Silas Darel

Road Safety Day in Chilliwack featured tonnes of fun

This annual event is to engage the public about road safety, have them talk to RCMP or firefighters, check out the displays

It was an event reminding Chilliwack drivers they need to be “in the moment” when behind the wheel.

The fourth annual Road Safety Day from Safer City Chilliwack in Cottonwood Mall parking lot was waving a red flag to get the public’s attention in a fun and interactive way.

“This annual event is a chance to engage the public about road safety, have them talk to RCMP or firefighters, check out the displays.

“It’s also to let them know these are the actual people working on the side of the road,” said Samantha Piper, public safety specialist with City of Chilliwack.

The fun on June 25 included Cone Zone Rides with Segways, or checking out the RCMP Crash Simulator. There were kids trying on safety gear and gawking at fire trucks, and others posed for photos in tiny tow trucks.

The displays and booths were heralding the rules of the road, and ways to make driving safer in a bunch of creative ways. There was a huge Tonka truck, city equipment, a prize draw and even a “selfie station.”

Road safety in this context thinking in terms of the most vulnerable road users like cyclists or pedestrians, as well as the exposed roadside workers like flaggers, RCMP, paramedics, or commercial vehicle inspectors.

“The whole idea with ‘Slow Down, Move Over’ campaign is something very important to roadside workers and their families,” Piper said.

Drivers must slow their speed in a cone zone to 70 km/hr on the highway when folks are working roadside, or drop down to 40 km/hr when cruising through in town.

“What we’re all saying here is just imagine if your office or workspace was located roadside, would you want cars zooming by? We’re asking everyone to remember that and slow down.”

There was lots to do during the day, and they had a lot of fun raising awareness about a serious topic.

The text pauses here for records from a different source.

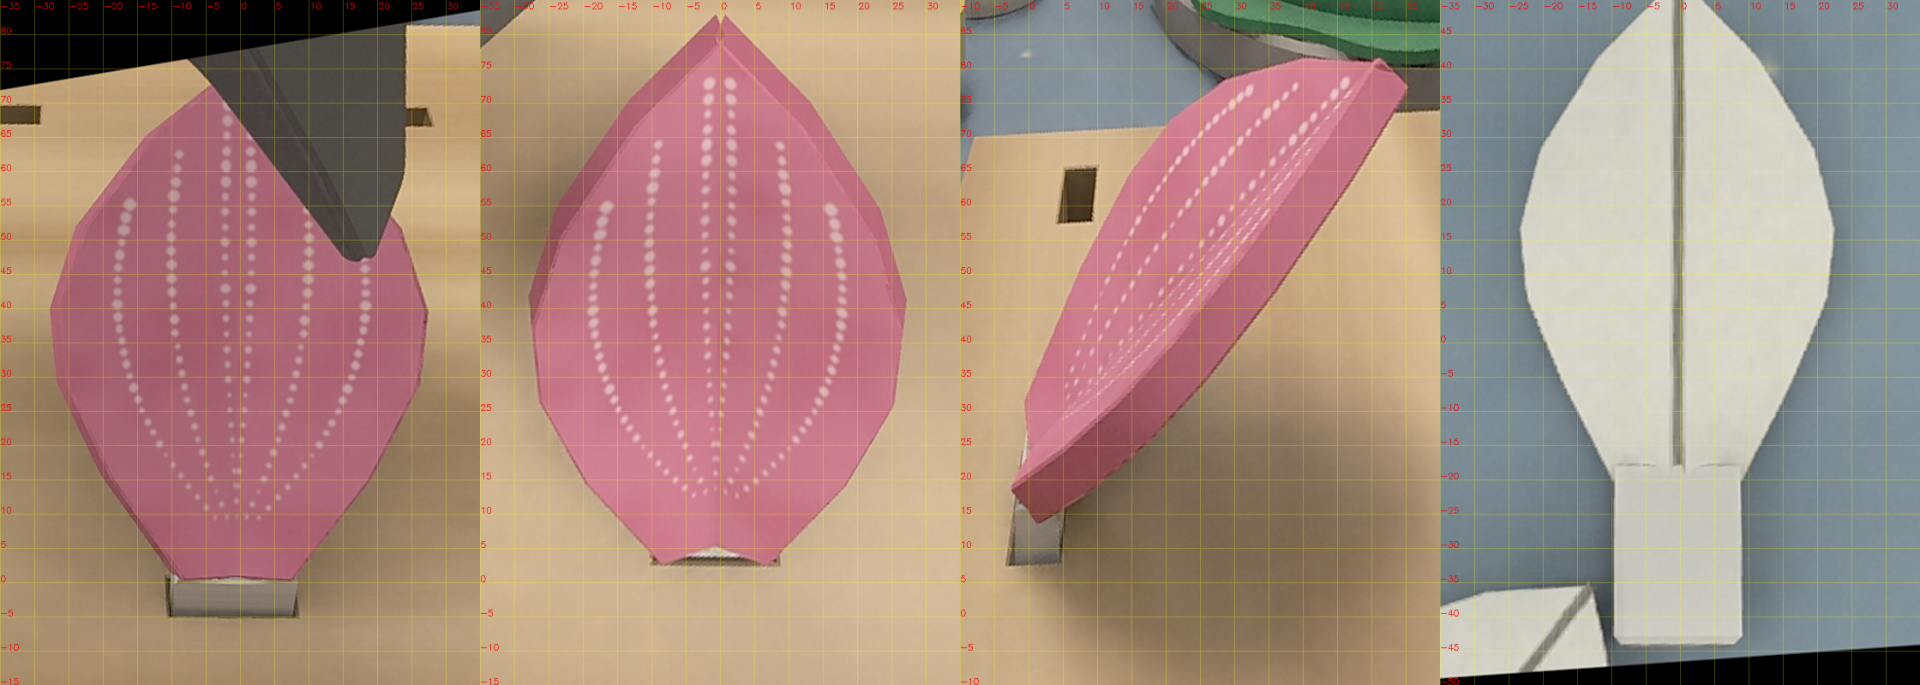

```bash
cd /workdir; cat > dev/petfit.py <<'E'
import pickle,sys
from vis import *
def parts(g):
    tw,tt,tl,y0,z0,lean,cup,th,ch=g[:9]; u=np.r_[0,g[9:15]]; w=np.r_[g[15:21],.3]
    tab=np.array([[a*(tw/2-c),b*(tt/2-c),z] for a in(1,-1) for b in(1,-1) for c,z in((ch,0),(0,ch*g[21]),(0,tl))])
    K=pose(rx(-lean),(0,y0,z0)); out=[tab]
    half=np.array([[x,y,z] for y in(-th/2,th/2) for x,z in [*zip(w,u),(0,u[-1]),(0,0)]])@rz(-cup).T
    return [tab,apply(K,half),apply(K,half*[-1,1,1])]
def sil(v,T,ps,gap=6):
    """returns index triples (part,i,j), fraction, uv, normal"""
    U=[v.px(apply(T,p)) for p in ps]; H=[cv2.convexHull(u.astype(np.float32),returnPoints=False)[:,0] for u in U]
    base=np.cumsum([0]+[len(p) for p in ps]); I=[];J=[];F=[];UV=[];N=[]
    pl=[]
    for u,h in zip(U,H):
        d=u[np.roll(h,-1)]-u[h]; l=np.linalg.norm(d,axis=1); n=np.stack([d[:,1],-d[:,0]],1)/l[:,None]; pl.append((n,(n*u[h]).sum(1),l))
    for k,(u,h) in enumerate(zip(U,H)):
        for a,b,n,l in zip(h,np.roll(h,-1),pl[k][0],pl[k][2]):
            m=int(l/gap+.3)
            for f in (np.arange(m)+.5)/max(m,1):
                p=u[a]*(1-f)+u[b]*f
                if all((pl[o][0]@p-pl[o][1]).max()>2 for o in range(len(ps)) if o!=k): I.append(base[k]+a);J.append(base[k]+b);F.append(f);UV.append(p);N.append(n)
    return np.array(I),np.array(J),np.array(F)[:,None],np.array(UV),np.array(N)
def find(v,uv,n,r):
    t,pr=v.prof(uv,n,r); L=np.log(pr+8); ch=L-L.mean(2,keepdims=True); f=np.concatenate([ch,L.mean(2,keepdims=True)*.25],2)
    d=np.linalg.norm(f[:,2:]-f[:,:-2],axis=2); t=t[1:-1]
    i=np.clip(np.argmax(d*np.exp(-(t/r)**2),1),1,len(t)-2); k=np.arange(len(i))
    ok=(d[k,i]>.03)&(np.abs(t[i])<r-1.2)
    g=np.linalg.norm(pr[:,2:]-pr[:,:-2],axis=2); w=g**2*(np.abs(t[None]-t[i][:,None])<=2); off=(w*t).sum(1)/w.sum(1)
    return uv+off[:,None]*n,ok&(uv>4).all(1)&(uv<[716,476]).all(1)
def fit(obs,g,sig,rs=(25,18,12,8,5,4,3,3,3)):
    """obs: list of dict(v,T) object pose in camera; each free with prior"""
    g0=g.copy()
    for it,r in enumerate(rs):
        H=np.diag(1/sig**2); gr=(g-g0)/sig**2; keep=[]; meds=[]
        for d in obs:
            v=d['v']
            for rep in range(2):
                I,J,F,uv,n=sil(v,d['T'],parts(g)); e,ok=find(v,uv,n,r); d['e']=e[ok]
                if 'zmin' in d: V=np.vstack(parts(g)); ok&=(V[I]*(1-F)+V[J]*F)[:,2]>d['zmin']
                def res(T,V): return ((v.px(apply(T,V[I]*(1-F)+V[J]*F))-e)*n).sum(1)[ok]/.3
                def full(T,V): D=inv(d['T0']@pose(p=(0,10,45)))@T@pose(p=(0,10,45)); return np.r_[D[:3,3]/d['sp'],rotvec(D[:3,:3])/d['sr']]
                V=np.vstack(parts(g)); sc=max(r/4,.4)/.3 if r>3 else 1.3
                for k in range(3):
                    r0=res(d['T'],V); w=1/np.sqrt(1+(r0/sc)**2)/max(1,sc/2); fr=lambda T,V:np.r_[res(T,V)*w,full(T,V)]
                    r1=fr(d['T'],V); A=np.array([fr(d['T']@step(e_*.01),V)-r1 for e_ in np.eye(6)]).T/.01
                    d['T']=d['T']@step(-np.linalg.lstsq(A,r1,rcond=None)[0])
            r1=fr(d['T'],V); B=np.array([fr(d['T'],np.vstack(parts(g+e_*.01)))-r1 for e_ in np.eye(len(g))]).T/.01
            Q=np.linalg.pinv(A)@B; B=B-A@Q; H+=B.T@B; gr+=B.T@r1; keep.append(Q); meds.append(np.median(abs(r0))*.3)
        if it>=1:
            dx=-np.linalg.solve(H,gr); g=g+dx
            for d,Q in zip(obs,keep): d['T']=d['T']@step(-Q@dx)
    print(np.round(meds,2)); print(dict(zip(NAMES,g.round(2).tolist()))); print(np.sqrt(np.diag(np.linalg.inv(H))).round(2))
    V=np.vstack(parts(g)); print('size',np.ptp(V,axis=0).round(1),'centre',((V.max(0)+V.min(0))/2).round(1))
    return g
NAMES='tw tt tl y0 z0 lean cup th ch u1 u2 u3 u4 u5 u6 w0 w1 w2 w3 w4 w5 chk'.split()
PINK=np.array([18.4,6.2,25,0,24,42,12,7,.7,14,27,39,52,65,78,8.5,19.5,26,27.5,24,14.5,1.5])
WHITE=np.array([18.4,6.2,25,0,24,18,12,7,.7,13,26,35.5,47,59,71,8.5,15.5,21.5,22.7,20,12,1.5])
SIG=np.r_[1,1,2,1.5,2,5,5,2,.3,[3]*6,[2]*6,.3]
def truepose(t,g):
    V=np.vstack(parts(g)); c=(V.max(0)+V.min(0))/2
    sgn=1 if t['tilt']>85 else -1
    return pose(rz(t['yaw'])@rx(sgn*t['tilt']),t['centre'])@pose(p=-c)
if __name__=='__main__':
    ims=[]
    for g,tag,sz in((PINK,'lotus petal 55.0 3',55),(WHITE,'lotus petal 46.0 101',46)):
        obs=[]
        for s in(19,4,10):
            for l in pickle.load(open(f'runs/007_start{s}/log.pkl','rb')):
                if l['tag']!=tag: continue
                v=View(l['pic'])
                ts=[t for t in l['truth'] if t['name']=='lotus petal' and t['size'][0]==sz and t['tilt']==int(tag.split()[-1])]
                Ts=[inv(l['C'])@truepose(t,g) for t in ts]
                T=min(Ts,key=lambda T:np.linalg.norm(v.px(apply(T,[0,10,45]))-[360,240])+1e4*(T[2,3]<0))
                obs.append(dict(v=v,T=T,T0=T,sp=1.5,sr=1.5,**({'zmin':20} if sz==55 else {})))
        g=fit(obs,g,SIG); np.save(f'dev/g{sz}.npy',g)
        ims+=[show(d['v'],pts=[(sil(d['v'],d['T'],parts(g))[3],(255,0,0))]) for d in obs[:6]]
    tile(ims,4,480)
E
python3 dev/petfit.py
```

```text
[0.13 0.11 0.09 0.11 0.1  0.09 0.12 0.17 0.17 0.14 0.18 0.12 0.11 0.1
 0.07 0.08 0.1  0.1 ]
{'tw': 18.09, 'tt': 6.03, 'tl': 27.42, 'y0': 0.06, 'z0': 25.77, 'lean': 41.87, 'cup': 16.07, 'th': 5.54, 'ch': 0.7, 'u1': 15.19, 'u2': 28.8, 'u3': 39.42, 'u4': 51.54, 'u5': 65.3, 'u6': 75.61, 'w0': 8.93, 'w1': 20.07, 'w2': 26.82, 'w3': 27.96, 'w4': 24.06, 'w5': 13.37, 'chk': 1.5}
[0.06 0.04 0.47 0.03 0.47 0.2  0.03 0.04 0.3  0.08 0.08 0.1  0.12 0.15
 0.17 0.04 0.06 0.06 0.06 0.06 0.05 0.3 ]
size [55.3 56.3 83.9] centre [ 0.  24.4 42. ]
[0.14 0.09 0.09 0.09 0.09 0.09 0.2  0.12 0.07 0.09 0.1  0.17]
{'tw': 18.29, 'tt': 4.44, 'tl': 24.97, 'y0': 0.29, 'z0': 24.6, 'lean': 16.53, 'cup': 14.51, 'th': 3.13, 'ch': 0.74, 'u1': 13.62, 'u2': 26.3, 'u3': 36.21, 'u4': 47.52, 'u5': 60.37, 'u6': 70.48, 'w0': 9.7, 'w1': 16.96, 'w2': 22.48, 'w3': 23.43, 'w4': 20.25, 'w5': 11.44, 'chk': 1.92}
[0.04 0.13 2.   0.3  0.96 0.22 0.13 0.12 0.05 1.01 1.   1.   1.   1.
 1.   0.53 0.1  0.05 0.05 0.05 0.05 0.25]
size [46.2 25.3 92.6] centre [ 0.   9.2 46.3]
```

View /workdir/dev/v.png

It’s serious because of the risk of on-the-job injury or fatalities for road workers. Between 1990 and 2014, according to WorkSafe BC, 2,305 workers were killed by injury on the job.

So what was the best outcome that the organizer could imagine from Road Safety Day?

“I’d have to say the best thing would be that driver behaviour is changed on the side of the road,” said Piper.

“That if they are behind the wheel, they are staying in the moment, and totally focused on driving.”